No, QuickBooks was an online tool that we paid a subscription to use. Dynamics CRM was an on premise license that was installed at a web host and accessed via a web browser. We suffered some downtime using the web host for CRM and the overall implementation was a little “kludgy.” That was one of the main drivers for us to go for an integrated cloud solution.
5. Was there a critical event during that CRM downtime that made you say: “this is bad, and we really need to move into the cloud?”
I don’t want to characterize it as me having some kind of epiphany. There wasn’t any single event. I knew we were going to end up in the cloud. The true drivers for us were that we had the old version of Dynamics CRM 4.0 and needed not just the functionality of the latest version of Dynamics CRM 2011, but a more professional hosting environment. In the case of Dynamics GP, we just outgrew QuickBooks. I think that’s a well-worn path with a lot of companies. You start out with QuickBooks to make payments, take checks and do a little bit of accounting, but that’s all you can do with it. Our organization supports user groups across four different Dynamics products in multiple locations, and each user group is organized and led by its own independent board. They have their own branches and chapters … so you can see that the accounting needed to keep track of everyone’s standing in these user groups is pretty complex.
6. How complex was your Dynamics cloud implementation?
The implementation included three mutually exclusive projects: the Dynamics CRM implementation, the Dynamics GP implementation and the Office 365 implementation, plus integrating it all together. Those were three separate activities with three different managers on our side and on the Concerto side. Even though it was a complex process, Concerto did a good job of taking all of the question marks out of our heads and tackling all of our concerns. Concerto assigned a single point of contact for us who knew exactly what needed to be done. Their consultant has experience in cloud migrations and spent his day making sure everything was going as planned.
7. What was the project's biggest challenge?
If I had to characterize any challenges, it’s something that happens in any project — the “cat herding” aspect. There are always a lot of moving parts. We’re working with ISV solutions so they have to be involved.
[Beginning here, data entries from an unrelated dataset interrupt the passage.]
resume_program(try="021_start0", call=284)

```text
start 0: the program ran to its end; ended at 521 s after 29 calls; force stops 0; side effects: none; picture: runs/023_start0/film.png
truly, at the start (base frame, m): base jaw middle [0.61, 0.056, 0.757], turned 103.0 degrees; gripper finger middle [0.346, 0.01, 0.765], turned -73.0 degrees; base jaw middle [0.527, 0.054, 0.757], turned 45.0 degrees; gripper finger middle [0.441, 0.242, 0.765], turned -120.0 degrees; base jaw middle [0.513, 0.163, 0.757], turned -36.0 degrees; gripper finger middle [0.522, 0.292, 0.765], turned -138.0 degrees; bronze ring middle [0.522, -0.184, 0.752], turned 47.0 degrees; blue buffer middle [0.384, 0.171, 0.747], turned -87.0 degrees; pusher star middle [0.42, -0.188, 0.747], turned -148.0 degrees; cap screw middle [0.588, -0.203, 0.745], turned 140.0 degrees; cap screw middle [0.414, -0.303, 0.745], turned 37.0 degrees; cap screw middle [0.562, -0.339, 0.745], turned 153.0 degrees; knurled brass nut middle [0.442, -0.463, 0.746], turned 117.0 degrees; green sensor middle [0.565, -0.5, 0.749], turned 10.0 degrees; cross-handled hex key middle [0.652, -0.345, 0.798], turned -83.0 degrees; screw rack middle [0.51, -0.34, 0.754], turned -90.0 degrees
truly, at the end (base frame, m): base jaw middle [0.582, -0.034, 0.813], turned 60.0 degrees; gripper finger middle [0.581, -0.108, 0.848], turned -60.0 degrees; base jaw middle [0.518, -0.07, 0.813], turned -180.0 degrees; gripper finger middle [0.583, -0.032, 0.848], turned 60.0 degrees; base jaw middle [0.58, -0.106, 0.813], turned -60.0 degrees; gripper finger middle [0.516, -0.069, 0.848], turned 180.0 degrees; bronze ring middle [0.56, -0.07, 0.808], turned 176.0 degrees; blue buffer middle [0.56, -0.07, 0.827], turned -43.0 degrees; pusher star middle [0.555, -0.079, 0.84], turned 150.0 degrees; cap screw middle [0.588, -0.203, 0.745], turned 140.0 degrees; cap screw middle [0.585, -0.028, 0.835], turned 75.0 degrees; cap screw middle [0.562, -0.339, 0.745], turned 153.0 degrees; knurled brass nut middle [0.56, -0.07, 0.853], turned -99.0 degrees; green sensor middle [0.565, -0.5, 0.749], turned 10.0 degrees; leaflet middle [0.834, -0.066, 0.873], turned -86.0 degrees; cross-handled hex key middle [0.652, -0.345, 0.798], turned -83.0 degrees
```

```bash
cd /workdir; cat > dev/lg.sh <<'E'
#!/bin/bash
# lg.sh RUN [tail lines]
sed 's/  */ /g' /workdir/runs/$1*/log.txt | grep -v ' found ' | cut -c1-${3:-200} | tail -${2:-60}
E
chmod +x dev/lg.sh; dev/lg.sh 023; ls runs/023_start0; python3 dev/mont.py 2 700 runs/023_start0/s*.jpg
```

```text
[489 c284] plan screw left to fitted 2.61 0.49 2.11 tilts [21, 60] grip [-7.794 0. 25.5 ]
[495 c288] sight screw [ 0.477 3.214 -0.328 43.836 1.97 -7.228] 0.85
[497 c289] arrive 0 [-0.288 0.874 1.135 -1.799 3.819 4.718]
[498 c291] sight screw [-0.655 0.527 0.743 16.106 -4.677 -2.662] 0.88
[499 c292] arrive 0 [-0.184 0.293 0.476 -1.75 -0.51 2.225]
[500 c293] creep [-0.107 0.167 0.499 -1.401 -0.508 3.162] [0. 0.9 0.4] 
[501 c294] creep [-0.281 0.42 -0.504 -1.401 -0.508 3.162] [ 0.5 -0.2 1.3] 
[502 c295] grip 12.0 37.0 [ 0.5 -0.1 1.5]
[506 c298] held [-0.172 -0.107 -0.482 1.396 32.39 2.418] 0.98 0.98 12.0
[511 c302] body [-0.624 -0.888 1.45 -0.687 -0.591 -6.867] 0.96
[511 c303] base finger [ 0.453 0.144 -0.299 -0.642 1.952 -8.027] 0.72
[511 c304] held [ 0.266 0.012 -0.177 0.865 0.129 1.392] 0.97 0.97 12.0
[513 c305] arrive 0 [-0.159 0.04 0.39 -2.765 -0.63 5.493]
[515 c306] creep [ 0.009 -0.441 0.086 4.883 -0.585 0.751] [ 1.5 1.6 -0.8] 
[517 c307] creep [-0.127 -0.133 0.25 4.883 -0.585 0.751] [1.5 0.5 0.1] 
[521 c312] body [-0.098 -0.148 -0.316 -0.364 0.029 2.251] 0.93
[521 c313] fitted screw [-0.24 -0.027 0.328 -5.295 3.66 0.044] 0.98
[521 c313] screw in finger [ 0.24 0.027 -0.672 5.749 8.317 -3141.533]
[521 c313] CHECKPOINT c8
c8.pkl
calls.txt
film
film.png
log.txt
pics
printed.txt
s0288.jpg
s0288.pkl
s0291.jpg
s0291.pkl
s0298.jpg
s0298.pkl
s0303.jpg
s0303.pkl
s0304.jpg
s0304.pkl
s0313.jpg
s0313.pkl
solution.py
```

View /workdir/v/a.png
We’re a small team so we have to find time in our schedules to do what needs to be done on this cloud migration project along with all of the other tasks we have to do … and that’s frustrating.
An additional benefit to the Concerto cloud system is that I know all of our software licenses are legal. That’s important because when you have a lot of remote employees in different cities running around with laptops under their arms, you never really know where that copy of Microsoft Office or other software tools came from.
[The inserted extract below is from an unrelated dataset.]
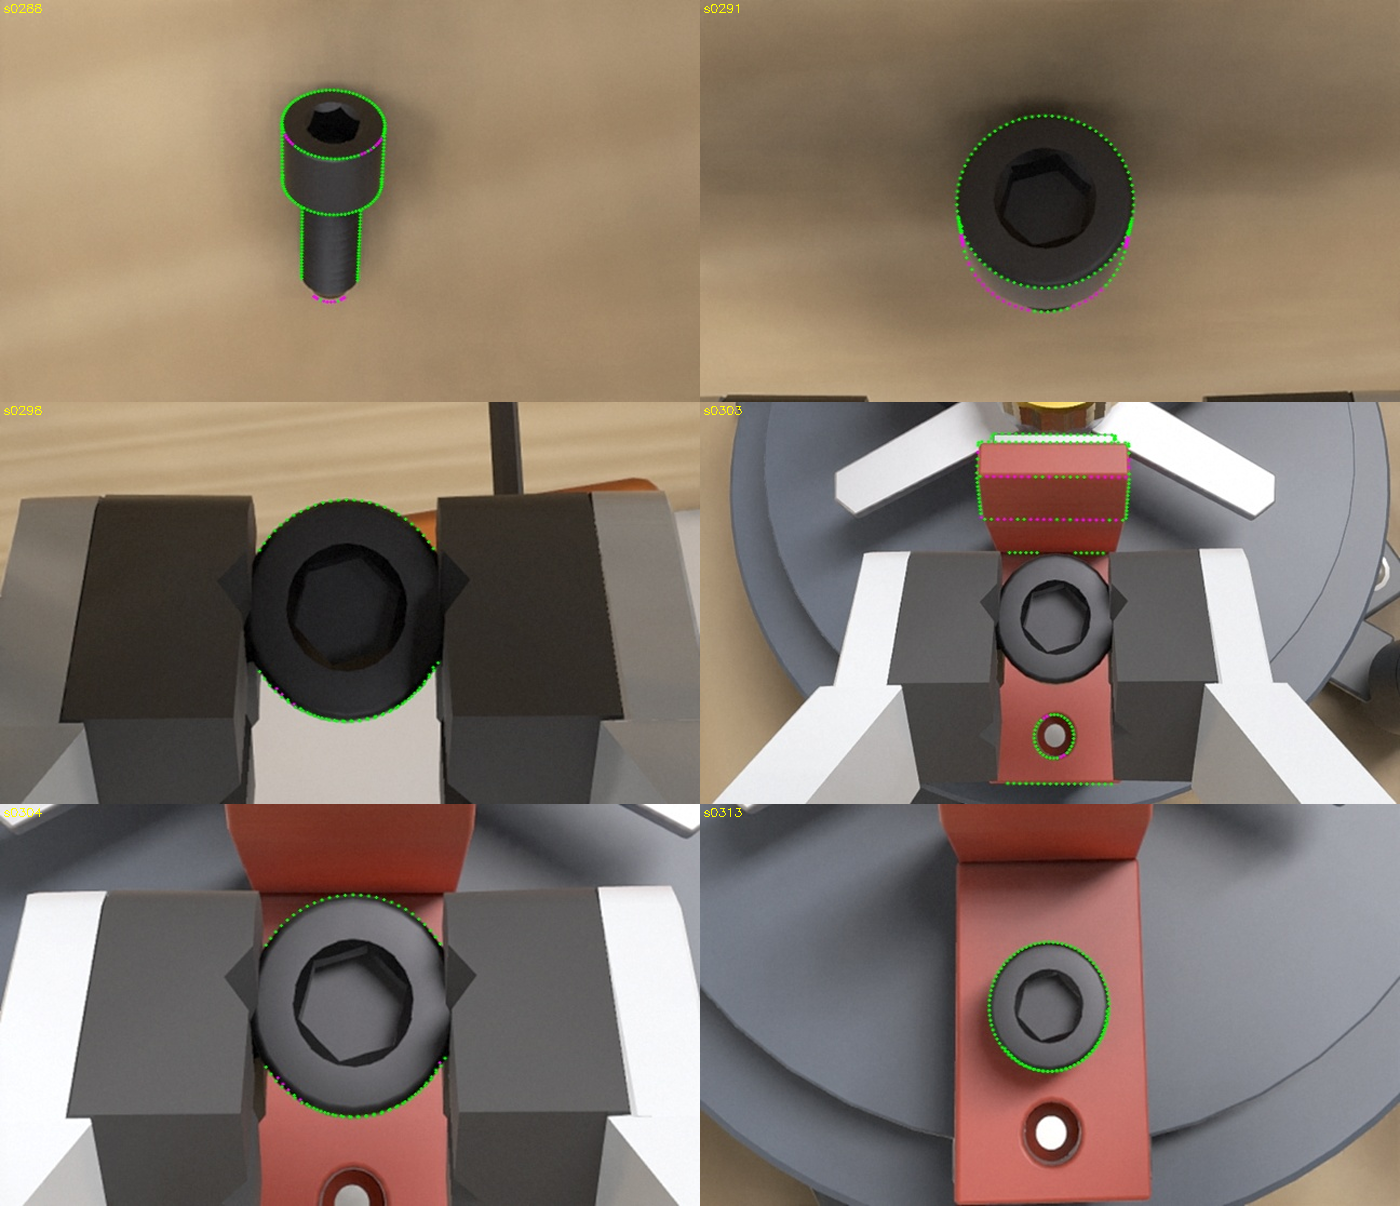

8. What’s the advantage of having everything in the cloud?
We know that the data is going to be backed up — even the data on local hard drives — and accessible from any device with an Internet connection and browser, regardless of operating system. Last week I had a meeting with one of our partners and witnessed someone accidentally dump a whole cup of coffee into their laptop keyboard … so having all of this data in a bulletproof environment and managed the way that a large enterprise would without breaking the bank is a huge advantage to a small business like us.
9. What advice would you give another CEO or decision maker about the benefits of migrating to the cloud?
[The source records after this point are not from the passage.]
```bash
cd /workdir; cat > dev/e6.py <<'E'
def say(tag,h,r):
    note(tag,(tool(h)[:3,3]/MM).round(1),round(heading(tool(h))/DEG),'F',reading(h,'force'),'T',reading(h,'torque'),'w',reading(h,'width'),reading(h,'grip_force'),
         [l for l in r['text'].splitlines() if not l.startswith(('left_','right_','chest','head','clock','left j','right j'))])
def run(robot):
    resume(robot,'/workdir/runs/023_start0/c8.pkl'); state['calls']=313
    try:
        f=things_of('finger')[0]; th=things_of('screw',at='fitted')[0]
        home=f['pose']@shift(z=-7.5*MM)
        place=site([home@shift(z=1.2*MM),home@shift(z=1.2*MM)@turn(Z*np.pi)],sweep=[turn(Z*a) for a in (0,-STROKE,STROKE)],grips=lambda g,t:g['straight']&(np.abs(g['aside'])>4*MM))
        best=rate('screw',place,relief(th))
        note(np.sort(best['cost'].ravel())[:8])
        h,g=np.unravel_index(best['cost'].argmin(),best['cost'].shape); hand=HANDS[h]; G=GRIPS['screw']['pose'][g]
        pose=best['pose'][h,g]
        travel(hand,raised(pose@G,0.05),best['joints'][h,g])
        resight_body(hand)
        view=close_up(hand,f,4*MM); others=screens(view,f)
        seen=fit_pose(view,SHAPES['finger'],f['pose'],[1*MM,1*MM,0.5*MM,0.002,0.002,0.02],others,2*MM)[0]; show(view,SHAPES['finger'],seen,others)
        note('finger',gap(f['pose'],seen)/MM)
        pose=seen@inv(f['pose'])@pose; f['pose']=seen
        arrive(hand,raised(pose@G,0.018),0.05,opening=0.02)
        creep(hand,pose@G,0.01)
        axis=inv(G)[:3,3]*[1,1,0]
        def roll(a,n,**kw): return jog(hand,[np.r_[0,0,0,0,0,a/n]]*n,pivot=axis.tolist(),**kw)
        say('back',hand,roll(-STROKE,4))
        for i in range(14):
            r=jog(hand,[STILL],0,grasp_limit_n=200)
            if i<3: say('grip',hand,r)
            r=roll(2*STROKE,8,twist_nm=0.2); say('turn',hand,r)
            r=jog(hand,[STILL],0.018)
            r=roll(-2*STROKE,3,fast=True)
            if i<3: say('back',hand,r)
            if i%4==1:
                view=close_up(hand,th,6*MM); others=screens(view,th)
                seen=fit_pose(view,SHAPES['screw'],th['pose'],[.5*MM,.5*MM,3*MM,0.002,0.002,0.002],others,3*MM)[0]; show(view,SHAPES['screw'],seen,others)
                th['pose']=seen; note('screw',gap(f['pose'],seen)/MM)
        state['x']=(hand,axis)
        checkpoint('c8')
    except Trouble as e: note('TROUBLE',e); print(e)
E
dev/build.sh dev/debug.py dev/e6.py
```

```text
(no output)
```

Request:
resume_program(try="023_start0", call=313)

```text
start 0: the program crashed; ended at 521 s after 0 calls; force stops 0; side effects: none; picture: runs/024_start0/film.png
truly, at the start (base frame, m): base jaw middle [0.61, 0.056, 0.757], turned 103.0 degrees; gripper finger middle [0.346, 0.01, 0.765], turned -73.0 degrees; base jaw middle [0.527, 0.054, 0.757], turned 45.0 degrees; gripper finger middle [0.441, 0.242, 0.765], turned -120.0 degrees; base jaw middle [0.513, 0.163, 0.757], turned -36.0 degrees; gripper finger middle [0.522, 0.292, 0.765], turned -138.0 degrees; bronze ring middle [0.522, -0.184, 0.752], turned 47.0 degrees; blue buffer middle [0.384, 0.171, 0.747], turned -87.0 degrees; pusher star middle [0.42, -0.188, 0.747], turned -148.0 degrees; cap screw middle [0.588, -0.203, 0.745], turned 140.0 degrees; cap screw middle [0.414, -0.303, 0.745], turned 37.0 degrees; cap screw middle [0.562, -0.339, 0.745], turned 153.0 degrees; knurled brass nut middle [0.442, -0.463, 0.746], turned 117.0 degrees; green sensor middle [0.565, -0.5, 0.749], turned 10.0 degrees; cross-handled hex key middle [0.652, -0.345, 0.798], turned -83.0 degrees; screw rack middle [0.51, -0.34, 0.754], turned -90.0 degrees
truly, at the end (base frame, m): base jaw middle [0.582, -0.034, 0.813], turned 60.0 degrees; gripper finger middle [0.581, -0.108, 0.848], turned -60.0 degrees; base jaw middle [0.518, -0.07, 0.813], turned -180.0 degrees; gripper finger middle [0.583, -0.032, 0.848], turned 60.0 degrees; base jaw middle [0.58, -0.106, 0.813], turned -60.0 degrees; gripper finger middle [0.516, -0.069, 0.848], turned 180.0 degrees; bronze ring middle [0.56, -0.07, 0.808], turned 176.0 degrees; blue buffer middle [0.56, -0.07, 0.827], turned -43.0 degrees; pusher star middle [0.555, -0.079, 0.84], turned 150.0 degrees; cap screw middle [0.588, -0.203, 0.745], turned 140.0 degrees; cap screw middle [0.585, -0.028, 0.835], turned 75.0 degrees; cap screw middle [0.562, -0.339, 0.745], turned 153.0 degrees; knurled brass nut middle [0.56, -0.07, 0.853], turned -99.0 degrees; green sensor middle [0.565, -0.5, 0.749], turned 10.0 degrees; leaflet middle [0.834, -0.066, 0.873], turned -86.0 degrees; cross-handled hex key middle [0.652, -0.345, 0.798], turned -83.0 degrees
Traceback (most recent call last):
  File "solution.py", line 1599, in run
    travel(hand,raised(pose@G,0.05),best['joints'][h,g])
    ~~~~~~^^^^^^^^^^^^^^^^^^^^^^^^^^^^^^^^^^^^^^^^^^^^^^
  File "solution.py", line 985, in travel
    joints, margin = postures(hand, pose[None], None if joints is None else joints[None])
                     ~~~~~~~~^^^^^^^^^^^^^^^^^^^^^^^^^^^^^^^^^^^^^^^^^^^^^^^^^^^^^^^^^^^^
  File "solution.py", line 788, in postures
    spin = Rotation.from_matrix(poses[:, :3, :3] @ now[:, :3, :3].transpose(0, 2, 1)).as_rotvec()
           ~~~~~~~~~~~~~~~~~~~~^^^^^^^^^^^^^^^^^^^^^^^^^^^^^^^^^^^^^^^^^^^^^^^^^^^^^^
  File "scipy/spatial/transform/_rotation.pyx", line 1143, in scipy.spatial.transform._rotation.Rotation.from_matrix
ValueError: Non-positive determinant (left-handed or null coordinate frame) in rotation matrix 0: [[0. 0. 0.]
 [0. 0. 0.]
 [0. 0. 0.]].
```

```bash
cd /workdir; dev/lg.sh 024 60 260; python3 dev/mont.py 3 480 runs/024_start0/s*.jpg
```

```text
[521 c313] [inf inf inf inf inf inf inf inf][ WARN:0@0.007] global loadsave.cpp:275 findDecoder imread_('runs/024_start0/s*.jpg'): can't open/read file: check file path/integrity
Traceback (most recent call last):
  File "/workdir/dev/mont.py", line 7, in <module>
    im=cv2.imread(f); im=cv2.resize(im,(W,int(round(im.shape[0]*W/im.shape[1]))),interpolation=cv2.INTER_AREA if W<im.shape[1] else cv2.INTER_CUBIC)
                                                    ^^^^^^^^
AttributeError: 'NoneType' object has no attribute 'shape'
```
Determine what you want your operational model to look like and how you want your users to behave when they need support. If you assume hosting providers are in business to support you, then a hosting provider is a commodity. The only competitive differentiator is the service they provide to you. Some hosts offer nothing but a place to put your data online, and you have to use your own IT department for development and support. For us, Concerto is a great partner whose one-stop-shop service model fit us best. The greatest relief of all is that with Concerto Cloud Services™ I don’t have to invest in support and IT infrastructure for a long time.